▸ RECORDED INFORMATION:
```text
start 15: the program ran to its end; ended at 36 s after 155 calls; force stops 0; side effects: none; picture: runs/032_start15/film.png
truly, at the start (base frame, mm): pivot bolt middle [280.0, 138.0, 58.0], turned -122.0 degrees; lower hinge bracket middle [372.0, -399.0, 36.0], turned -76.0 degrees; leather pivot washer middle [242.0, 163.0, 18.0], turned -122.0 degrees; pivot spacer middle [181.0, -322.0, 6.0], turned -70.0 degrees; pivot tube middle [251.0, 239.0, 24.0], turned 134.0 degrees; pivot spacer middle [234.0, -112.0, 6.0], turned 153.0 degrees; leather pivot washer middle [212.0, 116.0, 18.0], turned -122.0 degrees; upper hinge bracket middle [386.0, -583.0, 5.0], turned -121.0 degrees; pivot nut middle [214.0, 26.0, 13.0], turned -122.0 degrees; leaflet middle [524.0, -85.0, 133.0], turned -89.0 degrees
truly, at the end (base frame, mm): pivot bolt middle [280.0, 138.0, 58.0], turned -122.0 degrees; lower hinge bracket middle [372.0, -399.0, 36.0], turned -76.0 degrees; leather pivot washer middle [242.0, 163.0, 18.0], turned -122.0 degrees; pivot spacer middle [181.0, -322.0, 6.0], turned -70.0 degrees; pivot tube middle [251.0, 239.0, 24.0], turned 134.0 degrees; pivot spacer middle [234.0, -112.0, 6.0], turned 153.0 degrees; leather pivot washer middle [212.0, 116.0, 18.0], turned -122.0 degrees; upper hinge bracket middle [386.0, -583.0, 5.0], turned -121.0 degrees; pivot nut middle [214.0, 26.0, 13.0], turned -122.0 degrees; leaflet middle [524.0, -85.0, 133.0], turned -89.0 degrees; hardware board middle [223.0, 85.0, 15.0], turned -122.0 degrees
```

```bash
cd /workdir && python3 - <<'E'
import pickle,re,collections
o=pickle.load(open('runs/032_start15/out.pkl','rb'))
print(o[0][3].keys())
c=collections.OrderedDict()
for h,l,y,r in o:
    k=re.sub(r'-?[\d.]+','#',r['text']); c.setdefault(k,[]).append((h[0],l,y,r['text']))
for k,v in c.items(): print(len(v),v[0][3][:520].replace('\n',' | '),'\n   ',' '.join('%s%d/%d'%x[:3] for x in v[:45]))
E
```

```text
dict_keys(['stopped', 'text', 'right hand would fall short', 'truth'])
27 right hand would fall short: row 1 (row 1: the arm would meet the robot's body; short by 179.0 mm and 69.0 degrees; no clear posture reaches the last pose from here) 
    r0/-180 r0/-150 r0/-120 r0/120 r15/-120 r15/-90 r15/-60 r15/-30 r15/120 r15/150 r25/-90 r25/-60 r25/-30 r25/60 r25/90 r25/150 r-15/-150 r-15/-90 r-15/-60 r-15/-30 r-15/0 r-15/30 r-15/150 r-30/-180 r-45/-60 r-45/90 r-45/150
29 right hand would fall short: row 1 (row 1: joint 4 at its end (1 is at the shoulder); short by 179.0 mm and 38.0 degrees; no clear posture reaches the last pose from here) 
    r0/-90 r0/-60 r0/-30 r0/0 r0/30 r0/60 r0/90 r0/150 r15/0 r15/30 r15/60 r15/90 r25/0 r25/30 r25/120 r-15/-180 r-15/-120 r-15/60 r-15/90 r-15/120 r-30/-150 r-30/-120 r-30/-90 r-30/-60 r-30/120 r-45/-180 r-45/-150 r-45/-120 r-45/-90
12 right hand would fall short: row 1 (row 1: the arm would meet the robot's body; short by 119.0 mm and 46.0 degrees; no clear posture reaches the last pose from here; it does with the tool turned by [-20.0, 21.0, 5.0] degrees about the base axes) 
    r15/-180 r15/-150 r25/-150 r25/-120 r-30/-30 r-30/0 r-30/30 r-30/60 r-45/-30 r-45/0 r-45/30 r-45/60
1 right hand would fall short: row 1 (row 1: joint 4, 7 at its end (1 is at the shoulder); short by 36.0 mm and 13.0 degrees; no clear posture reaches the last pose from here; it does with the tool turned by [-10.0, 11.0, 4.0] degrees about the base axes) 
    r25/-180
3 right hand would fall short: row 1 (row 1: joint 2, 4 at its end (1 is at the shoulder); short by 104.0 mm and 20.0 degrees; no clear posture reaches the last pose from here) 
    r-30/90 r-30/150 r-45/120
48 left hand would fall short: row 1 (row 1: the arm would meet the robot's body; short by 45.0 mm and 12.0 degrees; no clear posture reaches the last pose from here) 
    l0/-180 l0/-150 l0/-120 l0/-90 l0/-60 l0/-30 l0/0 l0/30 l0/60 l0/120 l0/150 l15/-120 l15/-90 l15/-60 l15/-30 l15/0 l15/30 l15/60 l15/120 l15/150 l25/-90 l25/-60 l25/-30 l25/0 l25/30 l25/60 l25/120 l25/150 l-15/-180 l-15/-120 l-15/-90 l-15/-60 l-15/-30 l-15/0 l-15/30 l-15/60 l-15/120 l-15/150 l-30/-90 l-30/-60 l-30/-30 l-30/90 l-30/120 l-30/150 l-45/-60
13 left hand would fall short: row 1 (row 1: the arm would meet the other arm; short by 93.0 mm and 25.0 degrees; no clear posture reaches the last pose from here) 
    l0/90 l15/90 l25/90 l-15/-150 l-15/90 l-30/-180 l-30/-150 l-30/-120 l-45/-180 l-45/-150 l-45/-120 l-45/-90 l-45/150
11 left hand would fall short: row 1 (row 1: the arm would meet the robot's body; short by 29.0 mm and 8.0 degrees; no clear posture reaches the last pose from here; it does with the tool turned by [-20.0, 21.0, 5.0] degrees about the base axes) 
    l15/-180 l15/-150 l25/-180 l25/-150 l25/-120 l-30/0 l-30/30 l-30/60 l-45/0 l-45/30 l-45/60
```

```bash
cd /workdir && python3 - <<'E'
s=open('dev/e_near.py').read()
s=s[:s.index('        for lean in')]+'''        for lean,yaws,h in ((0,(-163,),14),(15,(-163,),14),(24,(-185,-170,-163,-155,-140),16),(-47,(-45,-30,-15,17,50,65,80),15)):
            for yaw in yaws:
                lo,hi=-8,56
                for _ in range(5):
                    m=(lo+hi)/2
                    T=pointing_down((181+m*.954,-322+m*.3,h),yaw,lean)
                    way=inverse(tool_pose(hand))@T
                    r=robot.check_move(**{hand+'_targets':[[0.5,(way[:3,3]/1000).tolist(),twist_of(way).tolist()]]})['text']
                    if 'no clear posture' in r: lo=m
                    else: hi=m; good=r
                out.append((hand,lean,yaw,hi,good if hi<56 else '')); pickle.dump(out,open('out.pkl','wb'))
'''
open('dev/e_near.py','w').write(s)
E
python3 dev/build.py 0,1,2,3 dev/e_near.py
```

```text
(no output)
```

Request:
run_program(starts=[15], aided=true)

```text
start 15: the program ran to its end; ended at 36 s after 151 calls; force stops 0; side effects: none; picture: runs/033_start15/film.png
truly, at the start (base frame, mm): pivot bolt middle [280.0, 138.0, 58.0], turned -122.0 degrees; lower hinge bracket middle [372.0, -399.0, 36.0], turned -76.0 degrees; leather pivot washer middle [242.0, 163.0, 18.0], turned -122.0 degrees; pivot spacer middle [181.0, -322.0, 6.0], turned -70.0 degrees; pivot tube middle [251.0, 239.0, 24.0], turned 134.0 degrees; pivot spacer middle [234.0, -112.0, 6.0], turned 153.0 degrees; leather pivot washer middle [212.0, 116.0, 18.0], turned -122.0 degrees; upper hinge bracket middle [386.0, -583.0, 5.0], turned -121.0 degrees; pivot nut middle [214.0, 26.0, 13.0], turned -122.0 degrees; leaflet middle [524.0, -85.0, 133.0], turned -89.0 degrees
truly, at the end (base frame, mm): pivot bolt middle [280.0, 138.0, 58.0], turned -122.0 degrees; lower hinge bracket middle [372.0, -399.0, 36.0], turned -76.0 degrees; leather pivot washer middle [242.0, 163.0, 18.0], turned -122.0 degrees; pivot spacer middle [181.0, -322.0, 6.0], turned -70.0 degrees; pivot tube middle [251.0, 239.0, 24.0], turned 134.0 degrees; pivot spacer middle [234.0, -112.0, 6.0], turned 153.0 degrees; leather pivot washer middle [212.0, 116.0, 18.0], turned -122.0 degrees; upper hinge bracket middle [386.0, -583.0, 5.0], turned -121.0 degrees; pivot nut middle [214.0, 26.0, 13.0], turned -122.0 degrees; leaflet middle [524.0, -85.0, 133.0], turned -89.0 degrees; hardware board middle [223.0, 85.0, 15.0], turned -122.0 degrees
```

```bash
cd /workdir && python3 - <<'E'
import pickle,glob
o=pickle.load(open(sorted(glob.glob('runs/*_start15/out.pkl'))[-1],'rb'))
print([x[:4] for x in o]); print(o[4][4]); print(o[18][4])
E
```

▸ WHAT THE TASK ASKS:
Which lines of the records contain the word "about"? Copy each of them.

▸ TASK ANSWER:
12 right hand would fall short: row 1 (row 1: the arm would meet the robot's body; short by 119.0 mm and 46.0 degrees; no clear posture reaches the last pose from here; it does with the tool turned by [-20.0, 21.0, 5.0] degrees about the base axes) 
1 right hand would fall short: row 1 (row 1: joint 4, 7 at its end (1 is at the shoulder); short by 36.0 mm and 13.0 degrees; no clear posture reaches the last pose from here; it does with the tool turned by [-10.0, 11.0, 4.0] degrees about the base axes) 
11 left hand would fall short: row 1 (row 1: the arm would meet the robot's body; short by 29.0 mm and 8.0 degrees; no clear posture reaches the last pose from here; it does with the tool turned by [-20.0, 21.0, 5.0] degrees about the base axes) 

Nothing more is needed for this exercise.